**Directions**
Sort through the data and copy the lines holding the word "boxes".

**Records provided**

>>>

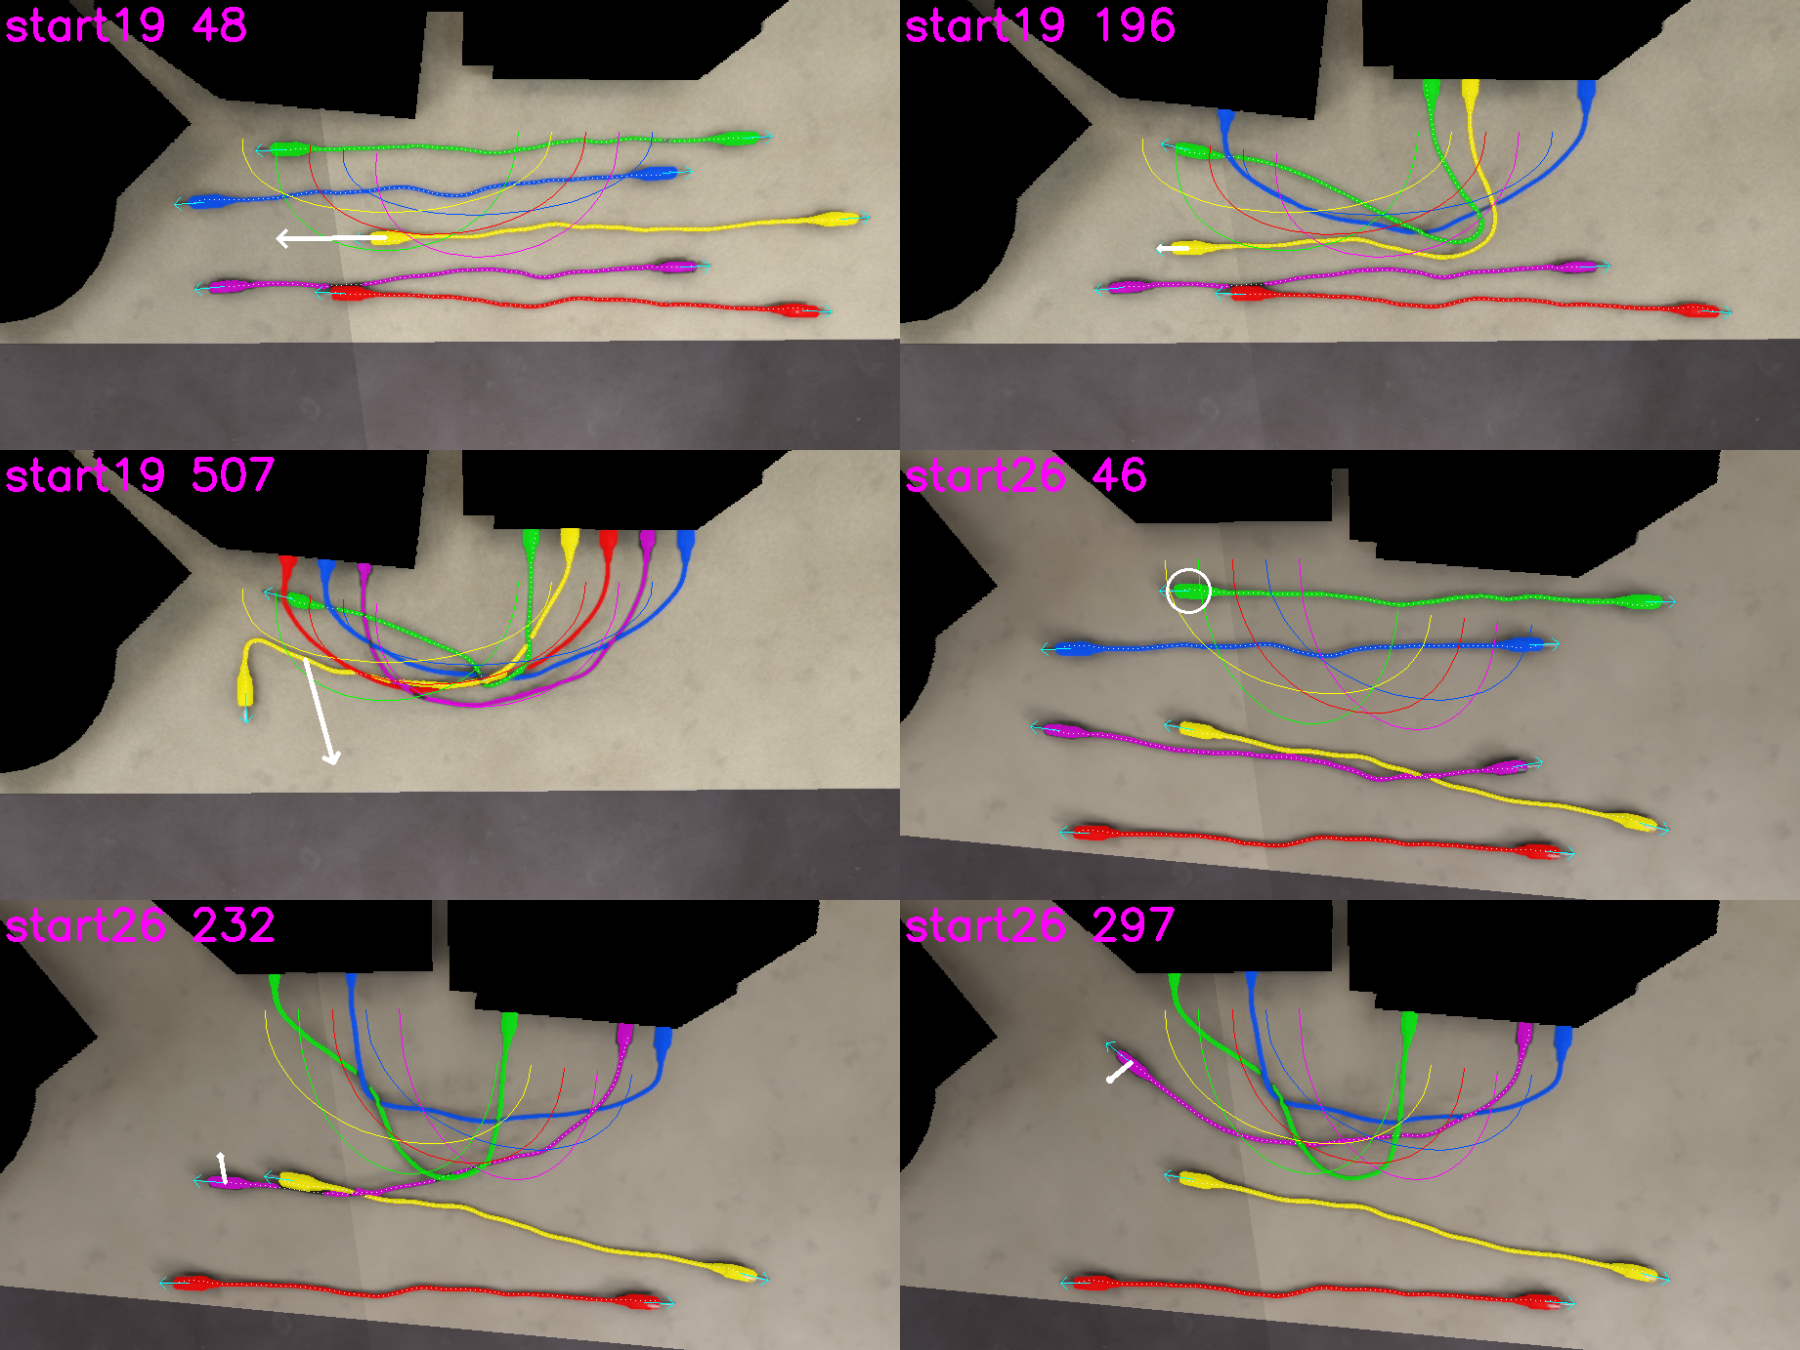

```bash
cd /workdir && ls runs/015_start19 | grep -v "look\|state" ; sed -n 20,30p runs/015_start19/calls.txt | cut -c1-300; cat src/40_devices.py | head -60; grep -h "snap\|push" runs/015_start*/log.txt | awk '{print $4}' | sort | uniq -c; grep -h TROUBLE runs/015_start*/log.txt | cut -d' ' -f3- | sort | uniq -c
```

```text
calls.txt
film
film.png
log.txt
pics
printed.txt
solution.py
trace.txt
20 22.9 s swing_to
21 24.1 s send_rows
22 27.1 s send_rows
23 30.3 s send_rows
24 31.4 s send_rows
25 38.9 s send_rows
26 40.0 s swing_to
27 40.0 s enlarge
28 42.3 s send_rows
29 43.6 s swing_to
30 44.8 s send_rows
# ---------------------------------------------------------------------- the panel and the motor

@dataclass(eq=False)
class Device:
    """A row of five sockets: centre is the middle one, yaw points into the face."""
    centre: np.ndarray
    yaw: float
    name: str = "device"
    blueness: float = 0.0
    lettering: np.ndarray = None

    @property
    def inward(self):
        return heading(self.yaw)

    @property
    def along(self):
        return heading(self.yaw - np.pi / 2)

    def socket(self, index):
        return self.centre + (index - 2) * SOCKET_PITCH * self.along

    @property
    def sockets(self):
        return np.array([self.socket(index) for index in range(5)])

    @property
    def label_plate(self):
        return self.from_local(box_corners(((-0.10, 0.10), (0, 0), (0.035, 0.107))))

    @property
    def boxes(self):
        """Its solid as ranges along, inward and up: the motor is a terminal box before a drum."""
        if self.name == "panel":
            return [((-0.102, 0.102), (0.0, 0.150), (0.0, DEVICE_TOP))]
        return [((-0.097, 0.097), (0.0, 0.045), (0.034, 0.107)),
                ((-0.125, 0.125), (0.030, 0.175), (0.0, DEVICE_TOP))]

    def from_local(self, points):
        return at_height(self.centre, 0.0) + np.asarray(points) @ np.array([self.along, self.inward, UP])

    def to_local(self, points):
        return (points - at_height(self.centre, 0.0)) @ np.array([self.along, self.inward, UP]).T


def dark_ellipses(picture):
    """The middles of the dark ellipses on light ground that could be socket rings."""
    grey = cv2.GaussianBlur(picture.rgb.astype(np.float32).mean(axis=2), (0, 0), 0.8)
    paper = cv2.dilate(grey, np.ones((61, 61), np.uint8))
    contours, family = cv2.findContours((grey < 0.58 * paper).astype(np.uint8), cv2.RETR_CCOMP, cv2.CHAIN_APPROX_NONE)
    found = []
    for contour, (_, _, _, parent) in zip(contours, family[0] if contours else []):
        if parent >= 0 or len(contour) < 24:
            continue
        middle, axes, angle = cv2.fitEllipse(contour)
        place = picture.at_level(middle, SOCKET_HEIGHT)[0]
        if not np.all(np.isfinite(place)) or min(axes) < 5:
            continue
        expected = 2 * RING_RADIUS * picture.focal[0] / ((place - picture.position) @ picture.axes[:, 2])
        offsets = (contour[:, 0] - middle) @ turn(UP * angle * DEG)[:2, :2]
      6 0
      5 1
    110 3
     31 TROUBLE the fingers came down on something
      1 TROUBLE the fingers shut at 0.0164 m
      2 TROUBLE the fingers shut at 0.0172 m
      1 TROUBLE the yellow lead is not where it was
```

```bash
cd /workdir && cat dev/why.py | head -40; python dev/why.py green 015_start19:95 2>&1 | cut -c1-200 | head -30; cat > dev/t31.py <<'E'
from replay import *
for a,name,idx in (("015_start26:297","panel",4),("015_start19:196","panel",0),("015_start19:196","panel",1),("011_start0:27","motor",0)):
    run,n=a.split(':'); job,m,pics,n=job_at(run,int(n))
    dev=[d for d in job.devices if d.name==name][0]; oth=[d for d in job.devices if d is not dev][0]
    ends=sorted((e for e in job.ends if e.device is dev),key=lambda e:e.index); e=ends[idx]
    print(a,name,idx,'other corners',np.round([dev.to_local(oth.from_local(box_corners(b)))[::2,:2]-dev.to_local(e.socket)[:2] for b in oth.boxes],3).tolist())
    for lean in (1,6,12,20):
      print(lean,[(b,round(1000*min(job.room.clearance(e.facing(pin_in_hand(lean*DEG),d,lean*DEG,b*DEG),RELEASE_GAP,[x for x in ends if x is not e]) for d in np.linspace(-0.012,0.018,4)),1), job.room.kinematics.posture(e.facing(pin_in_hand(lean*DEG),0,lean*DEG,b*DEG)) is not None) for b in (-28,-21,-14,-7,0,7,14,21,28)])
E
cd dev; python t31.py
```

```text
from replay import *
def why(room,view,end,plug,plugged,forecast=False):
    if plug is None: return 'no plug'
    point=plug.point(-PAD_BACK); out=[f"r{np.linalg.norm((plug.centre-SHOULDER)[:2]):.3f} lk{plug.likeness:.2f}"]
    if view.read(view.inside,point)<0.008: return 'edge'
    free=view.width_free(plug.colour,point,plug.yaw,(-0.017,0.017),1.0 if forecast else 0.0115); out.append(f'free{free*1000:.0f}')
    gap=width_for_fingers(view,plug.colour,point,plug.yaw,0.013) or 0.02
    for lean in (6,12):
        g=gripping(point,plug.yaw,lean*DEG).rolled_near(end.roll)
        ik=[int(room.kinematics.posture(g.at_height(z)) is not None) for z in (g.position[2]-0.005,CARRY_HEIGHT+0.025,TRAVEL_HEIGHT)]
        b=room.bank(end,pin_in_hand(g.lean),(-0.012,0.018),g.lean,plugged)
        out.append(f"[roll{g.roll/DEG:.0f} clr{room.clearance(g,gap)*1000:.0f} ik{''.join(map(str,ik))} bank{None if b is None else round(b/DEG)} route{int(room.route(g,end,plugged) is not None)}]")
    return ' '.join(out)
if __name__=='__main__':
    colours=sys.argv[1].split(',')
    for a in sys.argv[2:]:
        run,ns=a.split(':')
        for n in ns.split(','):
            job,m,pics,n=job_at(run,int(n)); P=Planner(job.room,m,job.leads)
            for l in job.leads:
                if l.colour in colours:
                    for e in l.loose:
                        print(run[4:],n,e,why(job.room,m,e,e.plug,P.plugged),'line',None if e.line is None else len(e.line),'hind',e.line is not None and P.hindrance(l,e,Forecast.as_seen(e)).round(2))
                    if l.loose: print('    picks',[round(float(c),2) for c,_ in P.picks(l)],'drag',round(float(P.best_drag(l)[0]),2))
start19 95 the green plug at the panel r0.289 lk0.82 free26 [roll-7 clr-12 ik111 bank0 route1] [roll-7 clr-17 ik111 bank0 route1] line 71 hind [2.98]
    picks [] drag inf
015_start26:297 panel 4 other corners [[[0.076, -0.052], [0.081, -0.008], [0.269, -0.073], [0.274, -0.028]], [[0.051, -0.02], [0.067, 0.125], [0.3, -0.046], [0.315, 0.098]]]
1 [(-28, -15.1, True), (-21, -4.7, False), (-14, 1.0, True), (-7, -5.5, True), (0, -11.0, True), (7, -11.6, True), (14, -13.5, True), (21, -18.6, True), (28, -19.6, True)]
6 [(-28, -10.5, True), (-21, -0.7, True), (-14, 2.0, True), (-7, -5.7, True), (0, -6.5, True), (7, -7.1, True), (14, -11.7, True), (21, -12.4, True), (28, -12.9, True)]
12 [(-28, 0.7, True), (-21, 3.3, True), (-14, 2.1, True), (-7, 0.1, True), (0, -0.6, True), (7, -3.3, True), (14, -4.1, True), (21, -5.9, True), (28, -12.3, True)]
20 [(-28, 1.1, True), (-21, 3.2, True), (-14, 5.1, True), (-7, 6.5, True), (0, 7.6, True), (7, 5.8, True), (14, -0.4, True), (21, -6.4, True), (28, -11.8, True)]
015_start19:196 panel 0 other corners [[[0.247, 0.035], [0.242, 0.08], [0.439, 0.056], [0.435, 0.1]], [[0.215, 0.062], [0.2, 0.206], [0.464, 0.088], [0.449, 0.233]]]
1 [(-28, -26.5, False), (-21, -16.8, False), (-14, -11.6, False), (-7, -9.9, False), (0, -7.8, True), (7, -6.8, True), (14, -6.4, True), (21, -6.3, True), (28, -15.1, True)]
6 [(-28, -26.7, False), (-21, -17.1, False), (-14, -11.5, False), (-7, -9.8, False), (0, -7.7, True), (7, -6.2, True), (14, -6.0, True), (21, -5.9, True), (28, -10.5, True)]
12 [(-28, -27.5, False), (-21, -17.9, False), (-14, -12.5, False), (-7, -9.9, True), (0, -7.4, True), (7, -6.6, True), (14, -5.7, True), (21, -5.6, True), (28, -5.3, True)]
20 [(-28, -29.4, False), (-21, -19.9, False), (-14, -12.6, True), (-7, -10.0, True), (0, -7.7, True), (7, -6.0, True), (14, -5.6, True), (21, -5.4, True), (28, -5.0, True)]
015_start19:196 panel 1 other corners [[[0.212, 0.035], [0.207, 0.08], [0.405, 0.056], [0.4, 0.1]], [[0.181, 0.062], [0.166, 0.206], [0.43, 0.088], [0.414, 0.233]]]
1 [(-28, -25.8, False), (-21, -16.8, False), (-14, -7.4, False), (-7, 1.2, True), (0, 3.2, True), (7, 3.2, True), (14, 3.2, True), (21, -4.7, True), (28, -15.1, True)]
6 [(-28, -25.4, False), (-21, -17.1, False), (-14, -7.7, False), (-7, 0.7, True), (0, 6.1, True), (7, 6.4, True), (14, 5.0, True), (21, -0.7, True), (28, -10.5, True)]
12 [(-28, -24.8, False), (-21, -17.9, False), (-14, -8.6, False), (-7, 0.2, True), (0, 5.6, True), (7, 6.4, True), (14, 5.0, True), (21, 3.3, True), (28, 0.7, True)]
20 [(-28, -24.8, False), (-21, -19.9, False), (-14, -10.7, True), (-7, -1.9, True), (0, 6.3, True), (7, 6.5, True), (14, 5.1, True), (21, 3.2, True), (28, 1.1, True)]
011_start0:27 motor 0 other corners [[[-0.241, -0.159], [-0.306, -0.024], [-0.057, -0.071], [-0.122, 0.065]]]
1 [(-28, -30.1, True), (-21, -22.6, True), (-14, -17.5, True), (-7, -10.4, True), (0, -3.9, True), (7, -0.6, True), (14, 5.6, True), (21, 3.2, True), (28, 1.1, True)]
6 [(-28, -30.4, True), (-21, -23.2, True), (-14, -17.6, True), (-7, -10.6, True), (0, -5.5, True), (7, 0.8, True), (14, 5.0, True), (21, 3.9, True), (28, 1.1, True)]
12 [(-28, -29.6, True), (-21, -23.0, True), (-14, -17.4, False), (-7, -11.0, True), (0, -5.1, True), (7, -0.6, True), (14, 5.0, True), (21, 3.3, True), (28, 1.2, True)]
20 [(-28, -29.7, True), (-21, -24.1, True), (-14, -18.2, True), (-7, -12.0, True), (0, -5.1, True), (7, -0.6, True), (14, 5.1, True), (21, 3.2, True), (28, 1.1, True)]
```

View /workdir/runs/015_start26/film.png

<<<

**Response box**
    def boxes(self):
    print(a,name,idx,'other corners',np.round([dev.to_local(oth.from_local(box_corners(b)))[::2,:2]-dev.to_local(e.socket)[:2] for b in oth.boxes],3).tolist())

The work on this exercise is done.